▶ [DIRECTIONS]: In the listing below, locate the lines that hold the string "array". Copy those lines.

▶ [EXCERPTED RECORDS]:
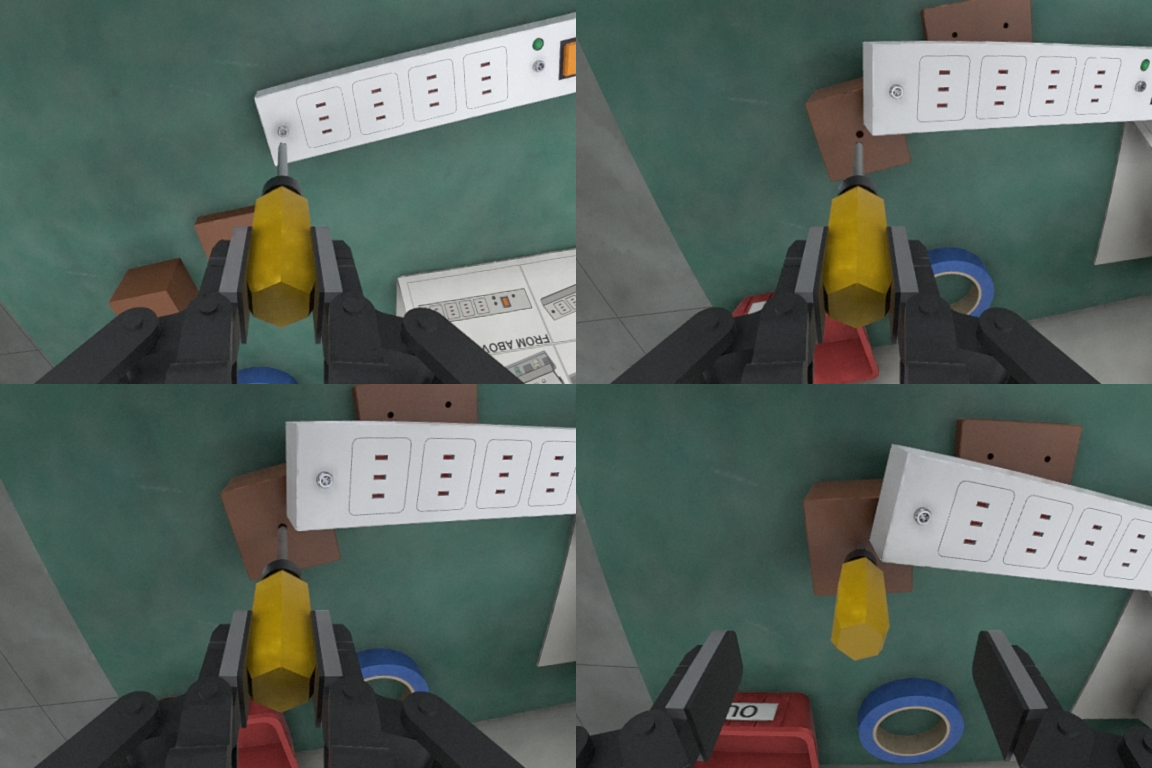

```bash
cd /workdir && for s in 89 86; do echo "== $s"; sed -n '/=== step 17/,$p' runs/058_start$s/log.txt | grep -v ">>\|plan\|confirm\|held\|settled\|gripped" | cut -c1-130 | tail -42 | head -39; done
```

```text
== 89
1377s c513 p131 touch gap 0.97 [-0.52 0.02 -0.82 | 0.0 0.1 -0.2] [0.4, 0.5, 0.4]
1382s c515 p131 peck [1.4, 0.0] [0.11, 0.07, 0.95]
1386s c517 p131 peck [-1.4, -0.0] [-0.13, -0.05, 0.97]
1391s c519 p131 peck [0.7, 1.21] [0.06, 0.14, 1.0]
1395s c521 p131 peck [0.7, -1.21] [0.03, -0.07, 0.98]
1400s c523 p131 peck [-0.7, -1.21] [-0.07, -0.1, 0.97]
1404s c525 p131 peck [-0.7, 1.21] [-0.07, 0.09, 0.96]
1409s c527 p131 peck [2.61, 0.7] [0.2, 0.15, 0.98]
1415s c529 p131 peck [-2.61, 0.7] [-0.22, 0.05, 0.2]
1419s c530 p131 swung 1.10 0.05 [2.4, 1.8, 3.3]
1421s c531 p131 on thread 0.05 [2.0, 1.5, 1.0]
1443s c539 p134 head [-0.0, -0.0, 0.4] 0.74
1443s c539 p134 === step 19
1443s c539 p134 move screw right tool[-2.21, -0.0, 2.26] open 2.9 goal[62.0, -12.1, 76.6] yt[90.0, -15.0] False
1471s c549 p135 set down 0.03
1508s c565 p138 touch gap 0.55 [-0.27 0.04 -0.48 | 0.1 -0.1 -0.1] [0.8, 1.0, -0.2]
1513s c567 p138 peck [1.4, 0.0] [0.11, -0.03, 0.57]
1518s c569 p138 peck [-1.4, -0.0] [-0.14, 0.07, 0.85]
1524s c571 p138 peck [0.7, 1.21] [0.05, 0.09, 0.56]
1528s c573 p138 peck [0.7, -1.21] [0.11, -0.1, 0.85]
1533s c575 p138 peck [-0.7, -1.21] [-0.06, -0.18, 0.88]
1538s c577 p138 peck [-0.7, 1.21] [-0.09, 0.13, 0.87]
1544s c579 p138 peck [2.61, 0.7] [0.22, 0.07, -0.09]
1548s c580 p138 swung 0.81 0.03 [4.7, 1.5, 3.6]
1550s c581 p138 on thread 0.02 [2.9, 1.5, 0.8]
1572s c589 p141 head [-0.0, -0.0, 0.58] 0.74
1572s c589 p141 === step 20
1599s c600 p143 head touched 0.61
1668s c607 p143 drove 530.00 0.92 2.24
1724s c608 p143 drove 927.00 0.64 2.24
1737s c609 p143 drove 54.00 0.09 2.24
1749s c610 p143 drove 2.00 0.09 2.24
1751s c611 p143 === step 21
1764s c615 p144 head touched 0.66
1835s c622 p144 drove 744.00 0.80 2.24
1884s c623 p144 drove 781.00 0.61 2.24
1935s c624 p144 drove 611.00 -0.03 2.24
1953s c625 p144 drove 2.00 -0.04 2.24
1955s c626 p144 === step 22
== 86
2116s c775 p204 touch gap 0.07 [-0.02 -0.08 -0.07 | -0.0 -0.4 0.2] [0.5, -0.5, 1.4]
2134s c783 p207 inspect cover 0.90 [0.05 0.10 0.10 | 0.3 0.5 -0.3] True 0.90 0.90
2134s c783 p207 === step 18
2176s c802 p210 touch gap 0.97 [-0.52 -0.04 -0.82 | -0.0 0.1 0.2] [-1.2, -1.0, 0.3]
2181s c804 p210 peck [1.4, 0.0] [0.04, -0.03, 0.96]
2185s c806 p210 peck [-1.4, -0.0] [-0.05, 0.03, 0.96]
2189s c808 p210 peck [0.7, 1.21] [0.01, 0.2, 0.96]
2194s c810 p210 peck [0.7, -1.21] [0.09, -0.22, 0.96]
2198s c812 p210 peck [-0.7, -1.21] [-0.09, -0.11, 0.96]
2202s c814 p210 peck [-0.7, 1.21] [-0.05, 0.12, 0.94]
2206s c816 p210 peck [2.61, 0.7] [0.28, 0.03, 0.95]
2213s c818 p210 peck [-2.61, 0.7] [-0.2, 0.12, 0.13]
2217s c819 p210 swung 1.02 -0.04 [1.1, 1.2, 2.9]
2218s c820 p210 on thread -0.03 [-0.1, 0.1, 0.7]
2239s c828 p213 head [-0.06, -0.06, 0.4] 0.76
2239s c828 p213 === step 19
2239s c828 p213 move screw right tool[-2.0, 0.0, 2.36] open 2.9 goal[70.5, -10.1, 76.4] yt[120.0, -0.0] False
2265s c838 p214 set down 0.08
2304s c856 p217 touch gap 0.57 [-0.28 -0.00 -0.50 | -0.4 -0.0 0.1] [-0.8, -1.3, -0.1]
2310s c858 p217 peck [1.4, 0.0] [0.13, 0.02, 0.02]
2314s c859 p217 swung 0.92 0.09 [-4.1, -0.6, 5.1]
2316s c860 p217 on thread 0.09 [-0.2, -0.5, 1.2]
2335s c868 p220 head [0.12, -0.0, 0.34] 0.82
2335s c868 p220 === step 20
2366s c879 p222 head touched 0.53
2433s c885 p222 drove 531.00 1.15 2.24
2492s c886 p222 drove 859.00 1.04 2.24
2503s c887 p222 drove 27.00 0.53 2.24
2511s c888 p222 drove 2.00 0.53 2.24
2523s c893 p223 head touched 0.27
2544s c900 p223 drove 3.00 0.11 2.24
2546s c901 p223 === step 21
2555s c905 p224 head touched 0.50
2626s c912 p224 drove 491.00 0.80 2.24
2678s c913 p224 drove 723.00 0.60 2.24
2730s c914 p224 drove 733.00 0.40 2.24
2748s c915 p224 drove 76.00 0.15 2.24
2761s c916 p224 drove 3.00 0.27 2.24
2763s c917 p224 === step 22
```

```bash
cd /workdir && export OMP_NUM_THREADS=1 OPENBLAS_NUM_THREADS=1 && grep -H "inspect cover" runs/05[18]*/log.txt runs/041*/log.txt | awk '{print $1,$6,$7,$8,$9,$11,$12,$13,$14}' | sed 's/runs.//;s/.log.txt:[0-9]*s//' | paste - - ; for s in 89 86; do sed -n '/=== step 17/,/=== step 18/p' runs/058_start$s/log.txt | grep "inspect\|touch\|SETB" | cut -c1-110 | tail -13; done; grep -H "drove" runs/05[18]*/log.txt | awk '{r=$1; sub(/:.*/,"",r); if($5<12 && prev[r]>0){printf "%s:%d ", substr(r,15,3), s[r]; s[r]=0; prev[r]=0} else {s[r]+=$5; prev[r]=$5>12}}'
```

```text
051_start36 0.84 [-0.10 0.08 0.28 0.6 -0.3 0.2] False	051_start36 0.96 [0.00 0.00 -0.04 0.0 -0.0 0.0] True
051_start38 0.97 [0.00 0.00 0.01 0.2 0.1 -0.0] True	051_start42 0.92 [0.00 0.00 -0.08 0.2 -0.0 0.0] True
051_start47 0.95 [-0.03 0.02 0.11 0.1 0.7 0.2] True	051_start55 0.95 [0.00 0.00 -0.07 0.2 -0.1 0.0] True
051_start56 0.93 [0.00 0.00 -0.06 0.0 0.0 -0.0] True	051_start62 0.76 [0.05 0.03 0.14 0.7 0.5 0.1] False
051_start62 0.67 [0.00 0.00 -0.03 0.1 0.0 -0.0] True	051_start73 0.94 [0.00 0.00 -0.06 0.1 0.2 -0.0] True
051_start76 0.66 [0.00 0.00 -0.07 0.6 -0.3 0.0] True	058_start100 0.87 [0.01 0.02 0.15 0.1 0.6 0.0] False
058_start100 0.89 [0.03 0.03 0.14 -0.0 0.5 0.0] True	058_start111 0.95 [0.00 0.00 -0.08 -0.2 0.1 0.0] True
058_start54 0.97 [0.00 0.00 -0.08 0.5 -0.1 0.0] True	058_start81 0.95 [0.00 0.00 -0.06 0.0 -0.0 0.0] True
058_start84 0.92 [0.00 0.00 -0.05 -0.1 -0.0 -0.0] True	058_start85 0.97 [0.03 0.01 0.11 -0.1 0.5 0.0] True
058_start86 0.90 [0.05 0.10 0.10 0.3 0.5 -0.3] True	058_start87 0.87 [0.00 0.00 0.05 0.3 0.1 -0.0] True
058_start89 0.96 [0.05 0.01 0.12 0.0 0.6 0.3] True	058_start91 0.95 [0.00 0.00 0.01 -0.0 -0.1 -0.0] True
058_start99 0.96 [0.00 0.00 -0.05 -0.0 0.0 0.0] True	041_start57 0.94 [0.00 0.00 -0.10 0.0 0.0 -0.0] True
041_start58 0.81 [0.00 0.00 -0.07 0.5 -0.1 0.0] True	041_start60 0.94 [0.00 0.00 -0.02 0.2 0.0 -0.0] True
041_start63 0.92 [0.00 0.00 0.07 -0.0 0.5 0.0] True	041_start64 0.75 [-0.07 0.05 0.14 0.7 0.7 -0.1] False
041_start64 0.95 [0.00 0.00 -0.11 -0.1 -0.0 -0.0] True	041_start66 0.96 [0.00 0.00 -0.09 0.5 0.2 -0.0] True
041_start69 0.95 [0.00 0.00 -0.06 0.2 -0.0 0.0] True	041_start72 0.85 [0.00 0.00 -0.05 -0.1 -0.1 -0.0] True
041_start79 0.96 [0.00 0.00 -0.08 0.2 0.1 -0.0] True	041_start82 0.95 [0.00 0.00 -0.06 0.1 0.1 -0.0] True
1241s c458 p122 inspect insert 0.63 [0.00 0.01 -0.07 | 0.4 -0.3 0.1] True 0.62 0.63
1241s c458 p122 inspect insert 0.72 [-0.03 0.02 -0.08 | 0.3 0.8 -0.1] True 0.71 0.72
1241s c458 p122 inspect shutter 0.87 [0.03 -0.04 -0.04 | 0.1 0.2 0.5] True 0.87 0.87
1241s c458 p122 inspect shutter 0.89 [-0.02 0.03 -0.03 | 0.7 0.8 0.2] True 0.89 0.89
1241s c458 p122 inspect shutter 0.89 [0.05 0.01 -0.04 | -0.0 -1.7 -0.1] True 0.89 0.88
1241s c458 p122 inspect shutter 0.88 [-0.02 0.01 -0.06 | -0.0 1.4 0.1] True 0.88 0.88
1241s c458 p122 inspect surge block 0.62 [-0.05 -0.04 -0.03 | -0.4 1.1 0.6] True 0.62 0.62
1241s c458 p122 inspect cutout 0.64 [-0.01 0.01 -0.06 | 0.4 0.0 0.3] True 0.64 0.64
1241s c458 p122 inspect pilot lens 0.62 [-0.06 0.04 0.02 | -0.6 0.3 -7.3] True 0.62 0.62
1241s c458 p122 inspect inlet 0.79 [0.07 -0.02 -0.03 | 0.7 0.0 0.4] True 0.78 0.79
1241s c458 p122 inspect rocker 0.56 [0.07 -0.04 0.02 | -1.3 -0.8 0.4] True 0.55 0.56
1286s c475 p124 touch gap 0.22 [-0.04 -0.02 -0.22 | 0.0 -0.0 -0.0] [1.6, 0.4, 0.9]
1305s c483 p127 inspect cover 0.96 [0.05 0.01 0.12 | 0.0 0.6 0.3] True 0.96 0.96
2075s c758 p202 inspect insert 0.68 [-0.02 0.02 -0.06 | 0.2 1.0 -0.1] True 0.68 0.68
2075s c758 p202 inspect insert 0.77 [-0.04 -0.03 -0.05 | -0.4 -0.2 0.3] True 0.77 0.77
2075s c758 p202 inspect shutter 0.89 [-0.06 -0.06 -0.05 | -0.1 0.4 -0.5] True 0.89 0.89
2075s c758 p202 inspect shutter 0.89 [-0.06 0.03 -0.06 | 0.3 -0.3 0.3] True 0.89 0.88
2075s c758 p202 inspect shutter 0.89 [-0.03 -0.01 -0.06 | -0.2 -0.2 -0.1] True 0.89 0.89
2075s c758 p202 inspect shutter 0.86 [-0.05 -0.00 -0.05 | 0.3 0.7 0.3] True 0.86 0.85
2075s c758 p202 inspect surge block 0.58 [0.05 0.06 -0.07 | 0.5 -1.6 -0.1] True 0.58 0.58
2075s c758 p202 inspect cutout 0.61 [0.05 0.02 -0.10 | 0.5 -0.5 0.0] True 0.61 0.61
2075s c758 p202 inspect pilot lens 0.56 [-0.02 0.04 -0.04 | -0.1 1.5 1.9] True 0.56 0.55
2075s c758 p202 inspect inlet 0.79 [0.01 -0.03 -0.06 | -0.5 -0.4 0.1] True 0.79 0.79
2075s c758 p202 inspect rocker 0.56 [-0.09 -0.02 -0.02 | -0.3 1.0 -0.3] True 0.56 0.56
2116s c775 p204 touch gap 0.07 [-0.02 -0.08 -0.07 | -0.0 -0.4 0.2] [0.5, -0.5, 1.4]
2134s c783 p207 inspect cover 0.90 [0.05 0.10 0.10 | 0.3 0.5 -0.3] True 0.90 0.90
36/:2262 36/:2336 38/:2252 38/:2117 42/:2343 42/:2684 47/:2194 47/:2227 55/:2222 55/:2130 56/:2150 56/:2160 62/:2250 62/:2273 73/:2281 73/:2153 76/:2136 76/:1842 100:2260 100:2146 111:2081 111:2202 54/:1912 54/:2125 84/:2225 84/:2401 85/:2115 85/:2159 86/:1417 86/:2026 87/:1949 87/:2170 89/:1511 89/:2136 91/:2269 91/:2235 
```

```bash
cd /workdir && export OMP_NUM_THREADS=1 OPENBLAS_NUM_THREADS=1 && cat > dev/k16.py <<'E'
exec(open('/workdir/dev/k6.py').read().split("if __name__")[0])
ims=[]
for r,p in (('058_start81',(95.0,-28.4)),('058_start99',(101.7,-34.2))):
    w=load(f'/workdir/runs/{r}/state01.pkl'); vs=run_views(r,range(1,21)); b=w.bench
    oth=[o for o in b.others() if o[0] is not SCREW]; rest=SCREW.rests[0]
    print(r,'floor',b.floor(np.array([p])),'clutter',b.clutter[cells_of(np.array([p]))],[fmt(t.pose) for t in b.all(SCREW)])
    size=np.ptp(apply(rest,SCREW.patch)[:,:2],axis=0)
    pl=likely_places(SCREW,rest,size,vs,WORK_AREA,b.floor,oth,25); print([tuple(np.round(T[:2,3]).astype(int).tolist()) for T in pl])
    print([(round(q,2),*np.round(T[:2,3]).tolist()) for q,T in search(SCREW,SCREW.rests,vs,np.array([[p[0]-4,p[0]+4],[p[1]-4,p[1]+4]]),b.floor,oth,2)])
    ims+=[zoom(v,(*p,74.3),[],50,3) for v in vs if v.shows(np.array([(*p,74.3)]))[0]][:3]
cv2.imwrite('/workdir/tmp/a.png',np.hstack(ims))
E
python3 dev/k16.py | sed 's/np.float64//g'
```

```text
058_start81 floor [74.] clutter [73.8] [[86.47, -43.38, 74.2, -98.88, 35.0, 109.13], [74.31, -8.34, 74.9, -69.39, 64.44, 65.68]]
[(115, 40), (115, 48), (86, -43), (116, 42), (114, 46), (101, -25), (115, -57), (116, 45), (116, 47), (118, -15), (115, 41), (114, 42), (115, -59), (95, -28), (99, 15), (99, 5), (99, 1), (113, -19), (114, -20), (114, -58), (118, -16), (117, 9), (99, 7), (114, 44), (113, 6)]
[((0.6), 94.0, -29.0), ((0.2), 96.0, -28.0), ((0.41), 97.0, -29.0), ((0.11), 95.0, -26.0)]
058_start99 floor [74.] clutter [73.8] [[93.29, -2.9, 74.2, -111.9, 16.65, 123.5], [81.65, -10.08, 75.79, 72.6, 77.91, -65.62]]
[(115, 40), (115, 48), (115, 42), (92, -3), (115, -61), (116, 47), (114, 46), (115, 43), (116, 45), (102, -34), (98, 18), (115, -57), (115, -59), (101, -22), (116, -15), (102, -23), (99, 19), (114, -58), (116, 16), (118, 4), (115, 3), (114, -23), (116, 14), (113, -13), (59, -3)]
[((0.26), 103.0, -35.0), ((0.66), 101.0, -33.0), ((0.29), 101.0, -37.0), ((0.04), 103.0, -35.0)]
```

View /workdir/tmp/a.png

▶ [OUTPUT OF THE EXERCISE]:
    print(r,'floor',b.floor(np.array([p])),'clutter',b.clutter[cells_of(np.array([p]))],[fmt(t.pose) for t in b.all(SCREW)])
    print([(round(q,2),*np.round(T[:2,3]).tolist()) for q,T in search(SCREW,SCREW.rests,vs,np.array([[p[0]-4,p[0]+4],[p[1]-4,p[1]+4]]),b.floor,oth,2)])
    ims+=[zoom(v,(*p,74.3),[],50,3) for v in vs if v.shows(np.array([(*p,74.3)]))[0]][:3]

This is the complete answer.